According to the Order for Proceedings, from 2002 to 2004 Merrill Lynch retail brokers at three branches permitted day traders to hear confidential non-public information regarding large unexecuted block orders of the firm’s institutional customers at three branches. One use of the squawk box system at Merrill is to allow position traders to communicate customer order information without identifying the customer to the sales force. The purpose is to determine if a member of the sales force might be able to assist in finding customers to complete potential trades.

Each day after the retail brokers obtained access to the squawk box they called the day trading firm. The phone was then put next to the squawk box for the entire day. This gave the day traders access to the unexecuted customer order information. The day traders used the information to trade ahead of Merrill customers and potentially benefit from later price movement of the security after the customer order is executed. The day traders compensated the brokers with kickbacks in the form of commissions and cash.

During the time period, Merrill Lynch had policies prohibiting insider trading, front running customer orders and the improper disclosure of information about customer orders. The firm did not, however, have written policies and procedures reasonably designed to prevent the misuse of customer order flow information. Specifically, the firm did not written policies and procedures: 1) limiting access to the squawk box; 2) to keep track of who had access to the squawk box; and 3) for branch managers in retail offices or compliance officers to monitor the use of the equity squawk box.

To resolve this matter, the Commission accepted the settlement offer of Merrill Lynch. Based on Merrill’s consent, the SEC directed the firm to cease and desist from committing any violation of Section 15(f) of the Exchange Act and Section 204A of the Advisers Act. Those Sections require, respectively, brokers and dealers and investment advisers to maintain and enforce policies and procedures reasonably designed in view of the broker’s and investment adviser’s business to prevent the misuse, in violation of the Exchange Act and Advisers Act, of material nonpublic information. Merrill was also censured and ordered to pay a civil penalty of $7 million. As part of the settlement Merrill, implemented a series of procedures. Those procedures are designed to restrict and maintain the confidentiality of client information transmitted over the squawk box.
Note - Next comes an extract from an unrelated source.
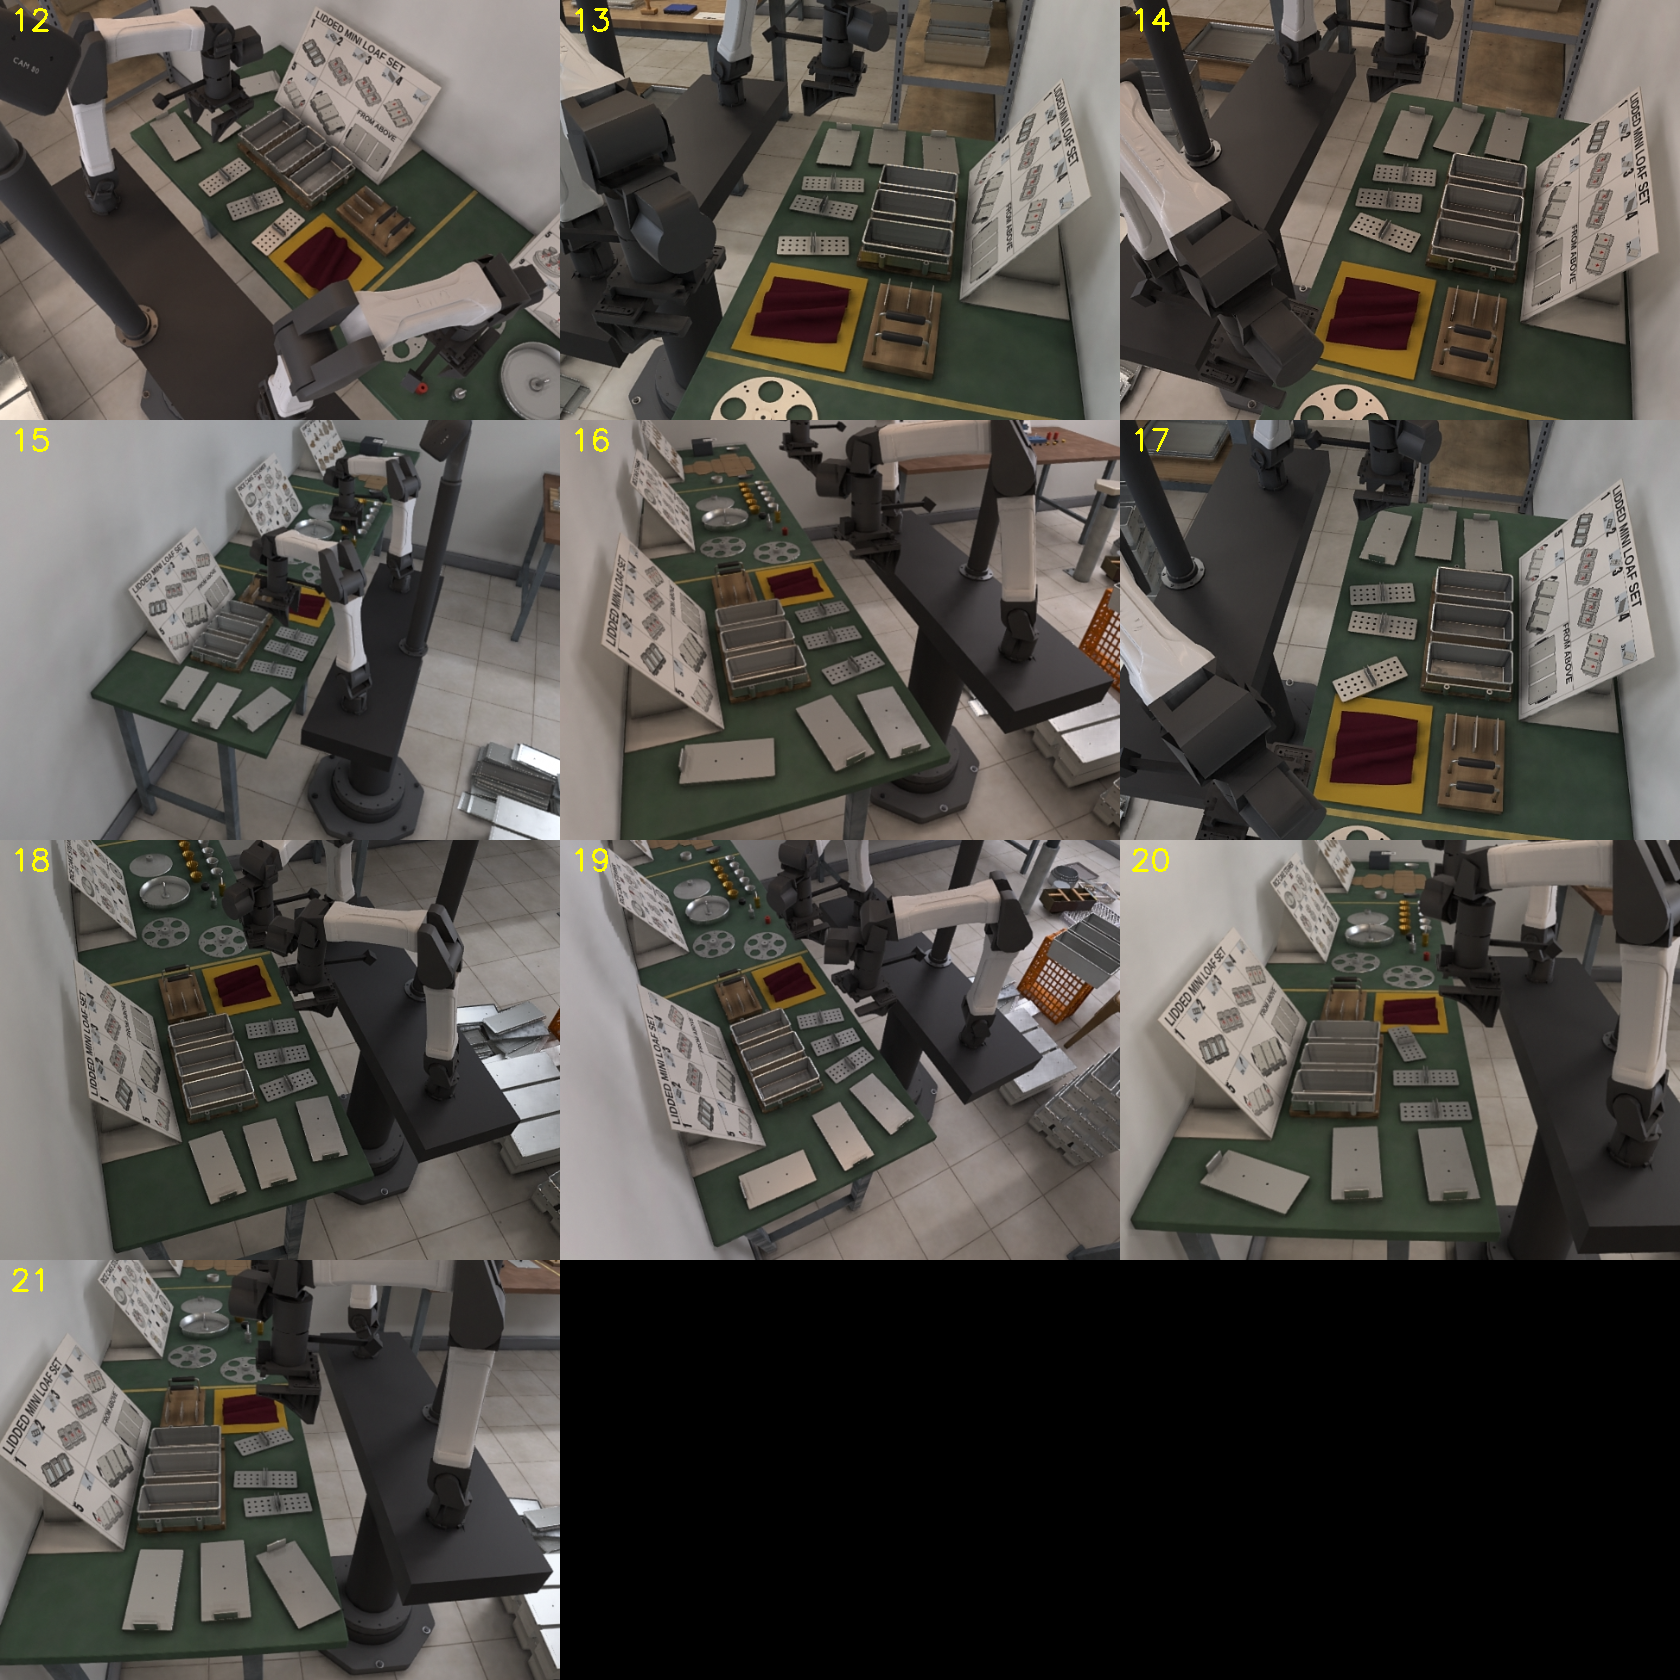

The teaching of Merrill Lynch echoes those from Retirement System of Alabama last year. There, the SEC issued a report of an investigation, discussed here, which emphasized the necessity for proper procedures regarding material nonpublic information. Retirement System of Alabama, Report of Investigation Pursuant to Section 21(a) of the Securities Exchange Act of 1934, SEC Release No. 57446 (Mar. 6, 2008), available here. With that report the SEC resolved an insider trading investigation regarding the Retirement System of Alabama by issuing a report rather than bringing an enforcement action in view of the fact that Retirement System adopted extensive procedures governing the use of material nonpublic information.

Read together, Retirement System of Alabama and Merrill Lynch suggest that the prudent approach for issuers is to carefully review the adequacy of their procedures for handling inside information. That review should be conducted in view of, and the procedures should be carefully tailored to, the specific business of the company.